The World Bank expects remittances from Filipinos living and working overseas to decline by 5 percent this year even as the Philippines will remain the fourth-biggest recipient of these dollar inflows due to cheap remittance fees.
In its October Migration and Development Brief titled “COVID-19 Crisis Through a Migration Lens,” the World Bank projected the top five destinations of remittances last year —India, China, Mexico, Philippines and Egypt—to keep their same ranking this year.
But in the case of the Philippines, the World Bank sees remittances declining to $33.3 billion in 2020, equivalent to 9.1 percent of gross domestic product (GDP), from $35.2 billion in 2019 as more than 300,000 migrant Filipino workers were expected to come back home by year’s end as a result of the pandemic-induced global recession.

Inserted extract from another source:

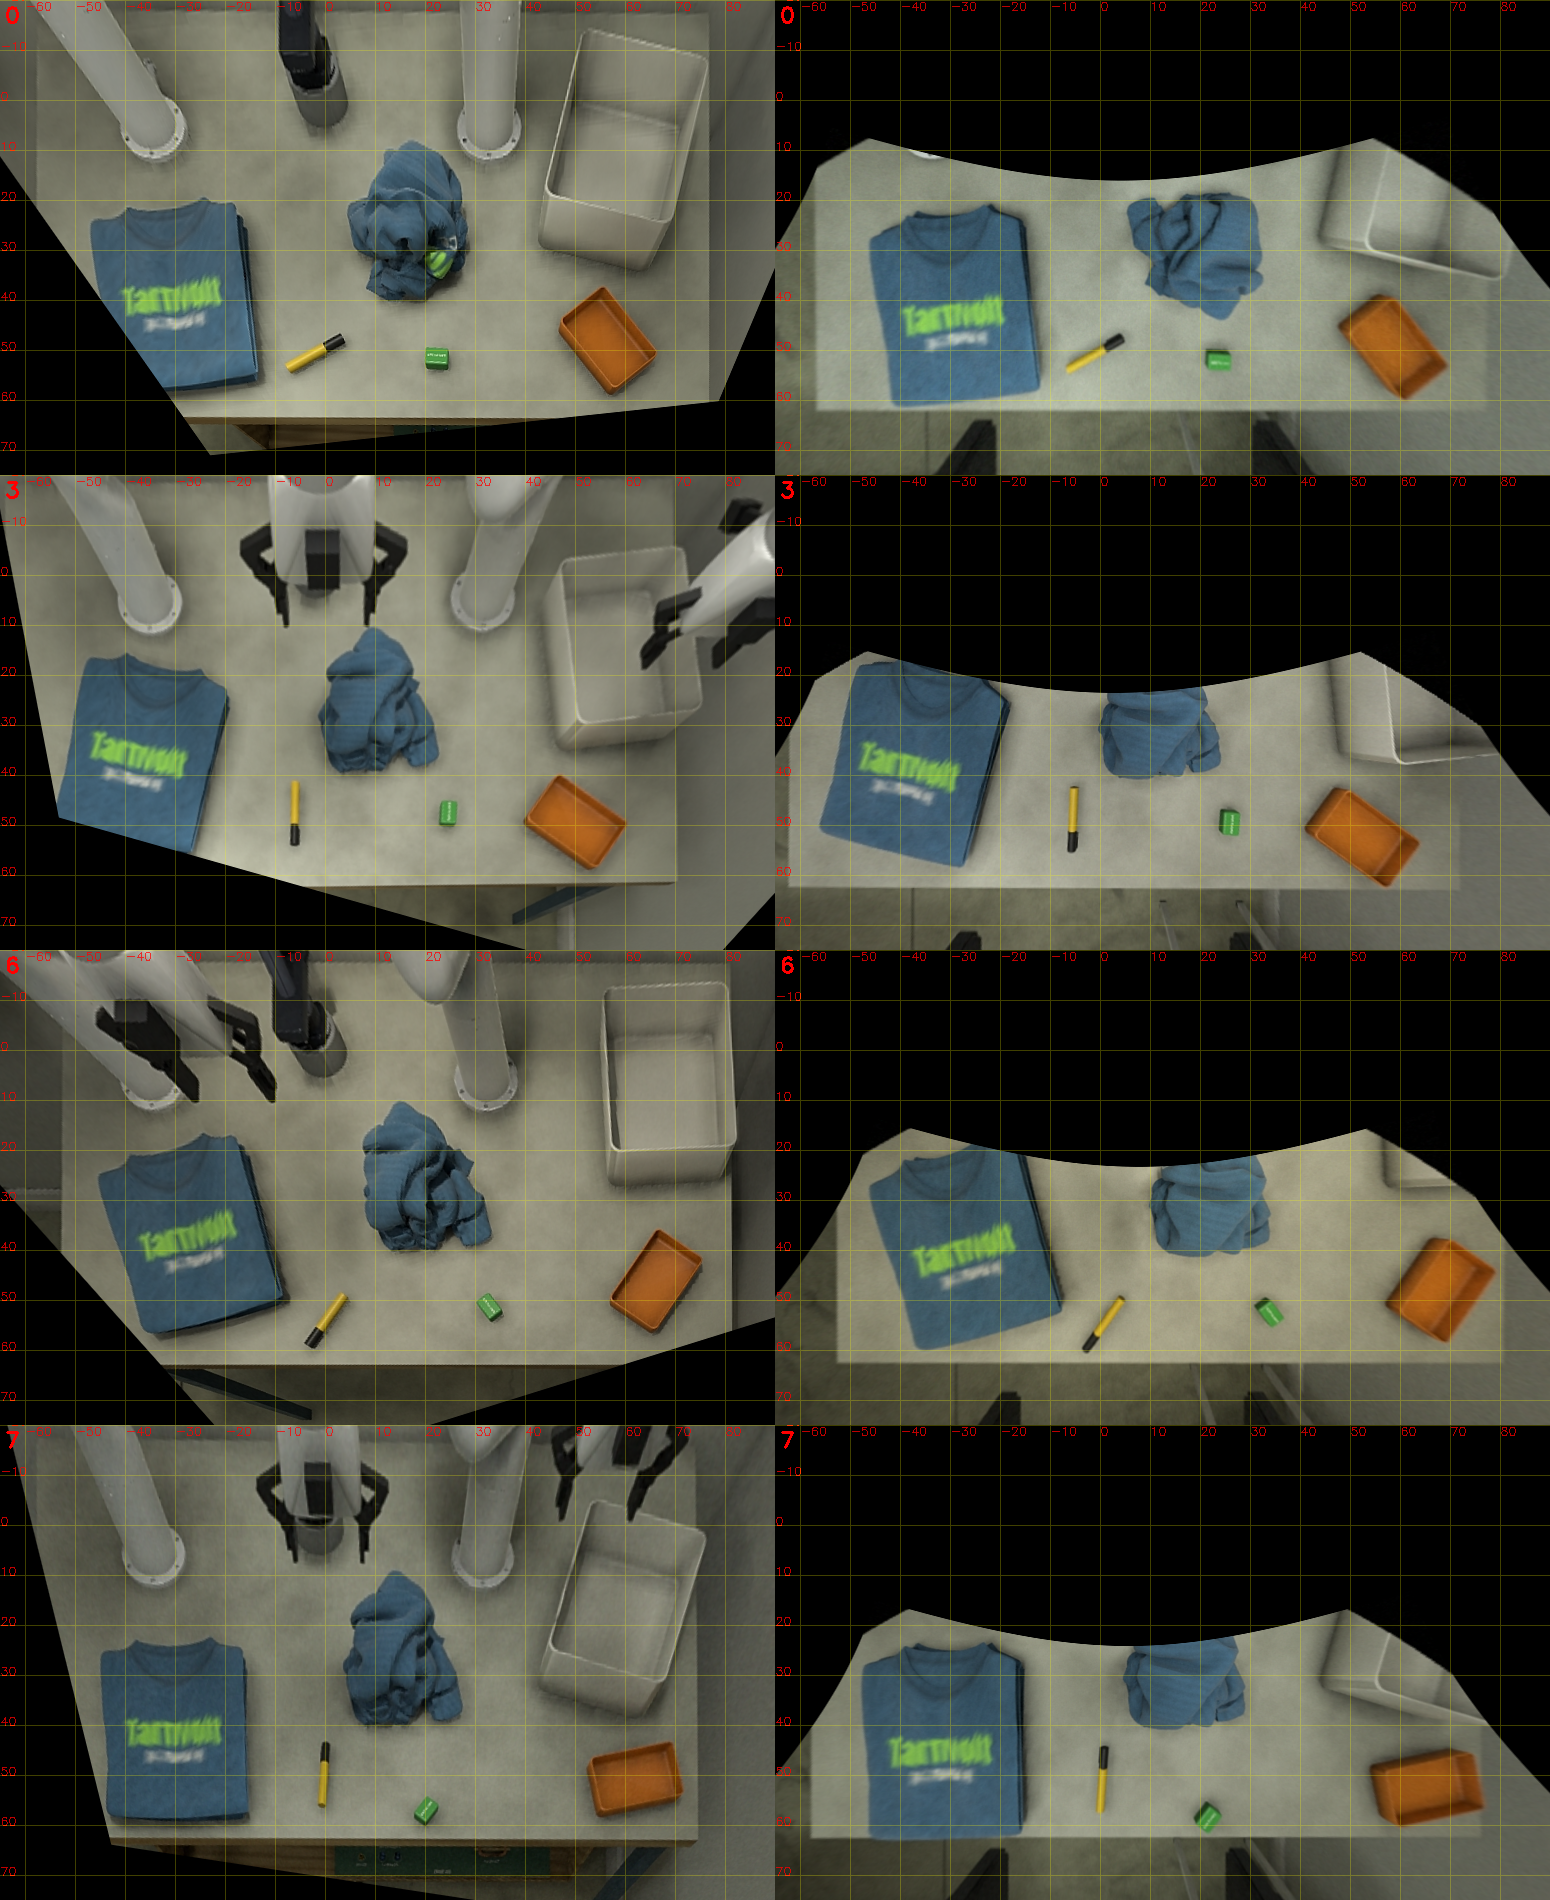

The World Bank said remittance flows from the United States, which accounted for 38 percent of the 2019 total “remain somewhat resilient” as these grew by 5.8 percent year-on-year during the first eight months.
On the other hand, end-August remittances from Europe and the Middle East dropped by 16.1 percent and 13.2 percent year-on-year, respectively, the World Bank noted.
Europe and the Middle East comprised 13.2 percent and 19.8 percent, respectively, of last year’s total remittances.
“This likely reflects the absence of formal safety nets available to migrant workers in many host-countries in the face of the pandemic and the large repatriation of Filipino workers,” the Washington-based multilateral lender said.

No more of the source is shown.